South Africa's Minister of Forestry, Fisheries and the Environment, Ms Barbara Creecy, welcomes the agreement by the Transition Committee of the United Nations Framework Convention on Climate Change (UNFCCC) on the operationalisation of the Climate Loss and Damage Fund.
The agreement on the recommendation comes only weeks ahead of the 28th Conference of Parties to the UNFCCC in Dubai.
Minister Creecy noted that developing countries, Africa in particular, have borne the brunt of the adverse effects of climate change and have not received the required multilateral support to face the climate challenge, including for addressing loss and damage.
Welcoming the agreement reached late on Saturday night in Abu Dahbi, the capital of the United Arab Emirates, Ms Creecy said the governing instrument of the Loss and Damage Fund presents a clear pathway to operationalising this historic milestone in the multilateral climate negotiations.
The delivery on the Sharm El-Sheik COP27 decision to operationalise a new fund for loss and damage in the context of the scale and increasing severity of loss and damage impacts in the near-term scenario of temperature increase to 1.5 degrees or above. Loss and damage is generally defined as the impacts of climate change which are not avoided by mitigation, adaptation and other measures, such as disaster risk management.

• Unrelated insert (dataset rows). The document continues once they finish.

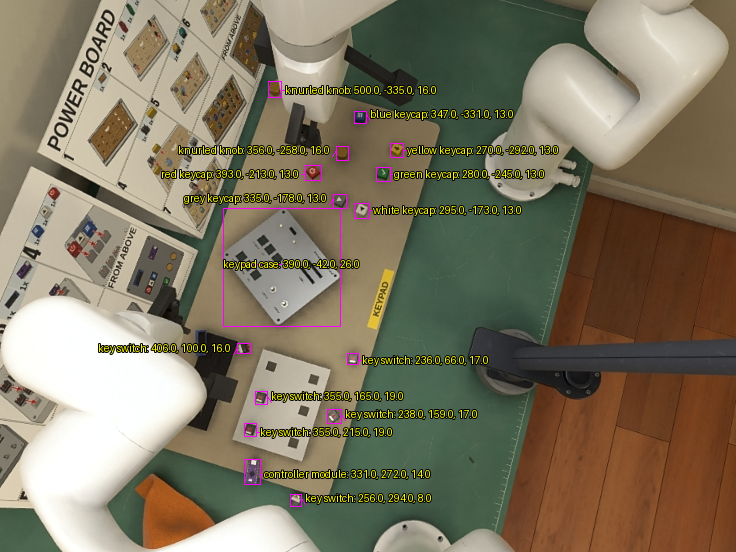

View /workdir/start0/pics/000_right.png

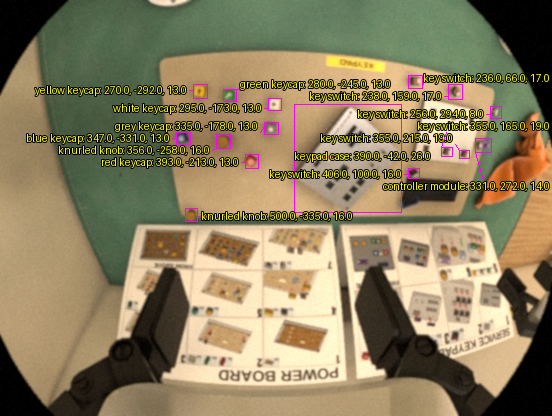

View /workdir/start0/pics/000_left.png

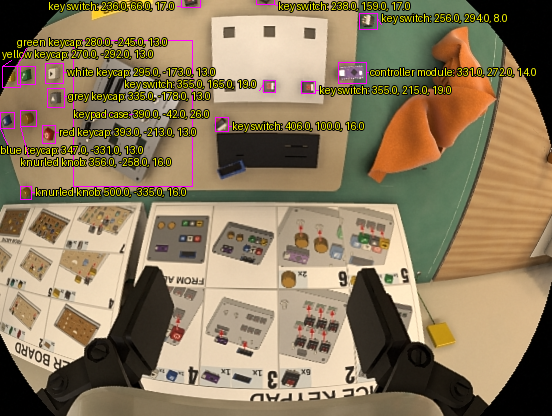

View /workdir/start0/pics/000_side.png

The purpose of the Fund is to assist developing countries, that are particularly vulnerable to the adverse effects of climate change in response to economic and non-economic loss and damage associated with those harmful effects, including extreme weather events and slow-onset events.
The Minister also noted that scope, eligibility and operational elements have been defined in order for the Fund to provide direct support in the form of largely grant-based and non-debt finance to reconstruction and rehabilitation. This includes addressing relocation, lost livelihoods and non-economic losses after extreme weather and significant slow-onset events.
The projected economic cost for loss and damage by 2030 alone has been estimated to be between $290 and $580 billion in developing countries alone. By 2050 the economic cost for loss and damage in developing countries is estimated to be between $1 trillion to $1.8 trillion.
The new Loss and Damage Fund, will have a Board, balanced between developed and developing countries and will take its guidance from the parties to the UNFCCC and Paris Agreement.
The Committee also proposed that the Fund be designated as an operating entity of the Financial Mechanism of the Convention and will allocate resources based on triggers that includes inter alia severity of the impacts on people, communities, infrastructure ecosystem of the climate-related event. It includes flexibility to address the variation in these impacts across developing countries and time, from cyclones and flooding, to slow onset droughts and land degradation, as well as sea-level rise and glacier retreat.
"The final approval of this agreement at COP28 presents the international community with a critical global solidarity moment to ensure the Fund is capitalised at a scale necessary to respond to the costs and impacts already borne by developing countries," said the Minister.
The demonstration of solidarity to the vulnerable countries and communities will be assessed by the both the scale of resources committed to the Fund.
"South Africa urges the COP28 presidency to launch a process for the initial core capitalisation from developed countries supplemented by financial inputs from a variety of other sources in line with the principle of common but differentiated responsibilities. It must also engage with all other relevant actors to support aligning their efforts to leverage the impact of the Fund in addressing loss and damage," the Minister added.
The Transitional Committee was established at COP27 in Egypt last year with a mandate to present governance documentation to operationalise the Fund in 2023. The Committee of 24 experts was co-chaired by Outi Honkatukia of Finland and Richard Sherman of South Africa. Minister Creecy extended appreciation to the Co-Chairs and the developing country Committee members for developing a robust and transparent instrument for the Fund.